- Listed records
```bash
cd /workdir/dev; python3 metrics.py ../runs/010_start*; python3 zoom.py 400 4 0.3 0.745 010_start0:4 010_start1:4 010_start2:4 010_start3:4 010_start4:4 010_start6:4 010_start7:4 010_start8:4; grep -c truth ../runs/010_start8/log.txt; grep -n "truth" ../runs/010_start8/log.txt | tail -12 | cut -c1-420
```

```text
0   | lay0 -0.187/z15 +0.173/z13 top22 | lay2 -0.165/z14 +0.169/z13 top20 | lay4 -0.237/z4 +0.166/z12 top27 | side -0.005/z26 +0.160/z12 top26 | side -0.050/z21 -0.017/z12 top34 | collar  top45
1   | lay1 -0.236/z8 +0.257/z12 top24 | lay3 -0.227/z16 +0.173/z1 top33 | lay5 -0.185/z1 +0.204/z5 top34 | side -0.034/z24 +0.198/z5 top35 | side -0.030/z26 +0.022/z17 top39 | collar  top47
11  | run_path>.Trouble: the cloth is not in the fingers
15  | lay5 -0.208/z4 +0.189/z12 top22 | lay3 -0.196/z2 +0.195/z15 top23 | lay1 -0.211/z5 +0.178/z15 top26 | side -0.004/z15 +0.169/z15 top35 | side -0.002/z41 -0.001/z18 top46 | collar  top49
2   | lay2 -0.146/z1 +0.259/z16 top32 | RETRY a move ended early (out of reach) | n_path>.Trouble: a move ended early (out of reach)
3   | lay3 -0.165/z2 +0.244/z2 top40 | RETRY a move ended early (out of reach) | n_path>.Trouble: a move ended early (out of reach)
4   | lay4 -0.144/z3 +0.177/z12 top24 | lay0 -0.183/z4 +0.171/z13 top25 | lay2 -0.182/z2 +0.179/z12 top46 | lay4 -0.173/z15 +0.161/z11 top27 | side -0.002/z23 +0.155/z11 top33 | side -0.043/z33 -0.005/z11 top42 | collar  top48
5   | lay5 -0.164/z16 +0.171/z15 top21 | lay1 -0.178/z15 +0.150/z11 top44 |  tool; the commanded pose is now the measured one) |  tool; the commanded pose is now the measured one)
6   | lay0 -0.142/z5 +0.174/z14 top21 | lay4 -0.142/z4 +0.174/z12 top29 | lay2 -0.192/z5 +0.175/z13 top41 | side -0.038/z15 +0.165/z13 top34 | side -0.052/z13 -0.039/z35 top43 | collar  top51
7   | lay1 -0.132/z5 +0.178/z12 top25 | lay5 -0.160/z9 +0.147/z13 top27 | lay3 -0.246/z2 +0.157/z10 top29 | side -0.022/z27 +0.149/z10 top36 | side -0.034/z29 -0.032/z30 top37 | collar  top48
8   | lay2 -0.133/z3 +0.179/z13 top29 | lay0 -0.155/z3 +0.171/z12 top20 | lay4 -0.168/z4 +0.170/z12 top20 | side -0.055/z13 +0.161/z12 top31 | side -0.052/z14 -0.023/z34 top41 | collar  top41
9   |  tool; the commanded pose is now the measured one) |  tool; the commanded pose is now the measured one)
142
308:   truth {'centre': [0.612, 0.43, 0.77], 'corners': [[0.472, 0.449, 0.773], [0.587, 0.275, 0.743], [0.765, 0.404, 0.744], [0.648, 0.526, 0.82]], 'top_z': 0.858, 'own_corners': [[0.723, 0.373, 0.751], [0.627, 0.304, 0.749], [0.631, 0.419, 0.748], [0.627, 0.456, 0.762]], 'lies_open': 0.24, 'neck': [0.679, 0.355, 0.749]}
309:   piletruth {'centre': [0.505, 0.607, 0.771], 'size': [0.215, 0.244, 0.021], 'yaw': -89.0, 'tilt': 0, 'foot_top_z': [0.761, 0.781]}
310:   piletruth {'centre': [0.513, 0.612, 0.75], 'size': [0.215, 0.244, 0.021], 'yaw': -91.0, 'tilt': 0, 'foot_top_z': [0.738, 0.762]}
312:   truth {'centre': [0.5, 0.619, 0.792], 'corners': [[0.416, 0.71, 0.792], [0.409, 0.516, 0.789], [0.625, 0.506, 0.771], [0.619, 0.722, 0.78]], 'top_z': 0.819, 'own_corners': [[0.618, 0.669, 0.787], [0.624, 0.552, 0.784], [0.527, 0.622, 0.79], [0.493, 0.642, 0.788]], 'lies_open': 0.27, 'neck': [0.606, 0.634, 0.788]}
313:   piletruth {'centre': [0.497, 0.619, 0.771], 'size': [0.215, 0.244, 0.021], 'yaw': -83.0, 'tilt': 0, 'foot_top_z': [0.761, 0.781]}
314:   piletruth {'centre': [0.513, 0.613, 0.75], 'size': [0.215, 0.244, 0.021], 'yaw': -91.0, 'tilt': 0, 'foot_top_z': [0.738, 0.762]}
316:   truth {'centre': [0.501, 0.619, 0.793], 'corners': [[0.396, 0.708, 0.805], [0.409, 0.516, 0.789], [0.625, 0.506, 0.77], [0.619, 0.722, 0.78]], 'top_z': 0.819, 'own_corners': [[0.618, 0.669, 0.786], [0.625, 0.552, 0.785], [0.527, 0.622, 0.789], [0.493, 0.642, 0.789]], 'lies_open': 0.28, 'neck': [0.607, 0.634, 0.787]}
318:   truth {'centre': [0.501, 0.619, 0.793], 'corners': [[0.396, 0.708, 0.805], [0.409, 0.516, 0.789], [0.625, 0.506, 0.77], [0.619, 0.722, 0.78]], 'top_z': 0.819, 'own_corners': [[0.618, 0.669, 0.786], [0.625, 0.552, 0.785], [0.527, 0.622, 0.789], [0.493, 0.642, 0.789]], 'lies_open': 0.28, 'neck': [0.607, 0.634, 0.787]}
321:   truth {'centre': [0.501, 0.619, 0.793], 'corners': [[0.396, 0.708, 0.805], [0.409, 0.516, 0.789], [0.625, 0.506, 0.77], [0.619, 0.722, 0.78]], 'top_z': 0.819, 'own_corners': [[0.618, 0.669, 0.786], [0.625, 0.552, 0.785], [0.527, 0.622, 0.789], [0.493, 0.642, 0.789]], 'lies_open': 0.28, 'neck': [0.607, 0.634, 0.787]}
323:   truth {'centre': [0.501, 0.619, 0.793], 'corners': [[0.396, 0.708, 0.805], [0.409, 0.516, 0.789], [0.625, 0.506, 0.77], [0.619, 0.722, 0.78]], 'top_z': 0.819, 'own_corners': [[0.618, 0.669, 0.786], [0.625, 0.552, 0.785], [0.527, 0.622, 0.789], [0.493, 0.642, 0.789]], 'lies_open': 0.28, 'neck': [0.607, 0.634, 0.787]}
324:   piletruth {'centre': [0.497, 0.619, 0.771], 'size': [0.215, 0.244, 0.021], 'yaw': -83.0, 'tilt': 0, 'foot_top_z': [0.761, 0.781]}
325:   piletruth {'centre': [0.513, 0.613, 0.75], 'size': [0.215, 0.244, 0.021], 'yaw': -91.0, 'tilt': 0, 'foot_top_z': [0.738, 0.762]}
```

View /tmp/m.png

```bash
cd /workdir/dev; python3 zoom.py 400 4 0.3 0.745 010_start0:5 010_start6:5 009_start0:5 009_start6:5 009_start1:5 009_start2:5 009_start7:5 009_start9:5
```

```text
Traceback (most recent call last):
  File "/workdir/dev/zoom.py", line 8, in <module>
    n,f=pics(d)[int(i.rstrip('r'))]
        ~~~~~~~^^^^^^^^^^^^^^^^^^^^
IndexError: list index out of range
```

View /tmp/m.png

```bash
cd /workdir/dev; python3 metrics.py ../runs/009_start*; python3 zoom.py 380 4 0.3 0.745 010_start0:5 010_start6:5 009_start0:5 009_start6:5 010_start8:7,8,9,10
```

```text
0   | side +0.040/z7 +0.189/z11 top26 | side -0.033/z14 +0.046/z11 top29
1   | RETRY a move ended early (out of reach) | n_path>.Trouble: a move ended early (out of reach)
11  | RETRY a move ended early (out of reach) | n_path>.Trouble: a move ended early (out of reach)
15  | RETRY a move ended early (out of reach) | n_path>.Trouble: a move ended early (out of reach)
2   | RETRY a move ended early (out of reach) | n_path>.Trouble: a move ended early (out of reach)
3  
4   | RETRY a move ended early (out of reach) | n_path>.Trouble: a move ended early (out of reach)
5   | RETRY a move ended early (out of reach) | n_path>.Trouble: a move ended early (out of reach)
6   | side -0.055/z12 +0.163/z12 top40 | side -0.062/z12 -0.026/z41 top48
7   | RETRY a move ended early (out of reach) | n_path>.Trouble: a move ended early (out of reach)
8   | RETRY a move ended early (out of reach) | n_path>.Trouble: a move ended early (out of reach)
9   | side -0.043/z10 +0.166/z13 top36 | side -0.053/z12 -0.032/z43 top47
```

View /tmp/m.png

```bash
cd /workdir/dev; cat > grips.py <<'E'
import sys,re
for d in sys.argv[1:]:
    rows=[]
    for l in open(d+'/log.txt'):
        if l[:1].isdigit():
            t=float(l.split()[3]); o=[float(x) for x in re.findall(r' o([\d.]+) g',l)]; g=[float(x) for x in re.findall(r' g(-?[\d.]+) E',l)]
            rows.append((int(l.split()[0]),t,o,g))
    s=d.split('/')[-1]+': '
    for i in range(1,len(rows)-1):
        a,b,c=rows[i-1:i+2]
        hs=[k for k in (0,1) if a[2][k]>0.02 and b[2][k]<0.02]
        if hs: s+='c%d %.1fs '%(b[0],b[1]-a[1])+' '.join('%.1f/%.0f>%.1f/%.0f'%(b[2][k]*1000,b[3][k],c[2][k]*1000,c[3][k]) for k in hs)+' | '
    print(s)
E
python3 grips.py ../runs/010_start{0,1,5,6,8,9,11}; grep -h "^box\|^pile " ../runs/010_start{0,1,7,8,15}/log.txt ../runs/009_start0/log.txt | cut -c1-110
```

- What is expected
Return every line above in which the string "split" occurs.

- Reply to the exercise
            t=float(l.split()[3]); o=[float(x) for x in re.findall(r' o([\d.]+) g',l)]; g=[float(x) for x in re.findall(r' g(-?[\d.]+) E',l)]
            rows.append((int(l.split()[0]),t,o,g))
    s=d.split('/')[-1]+': '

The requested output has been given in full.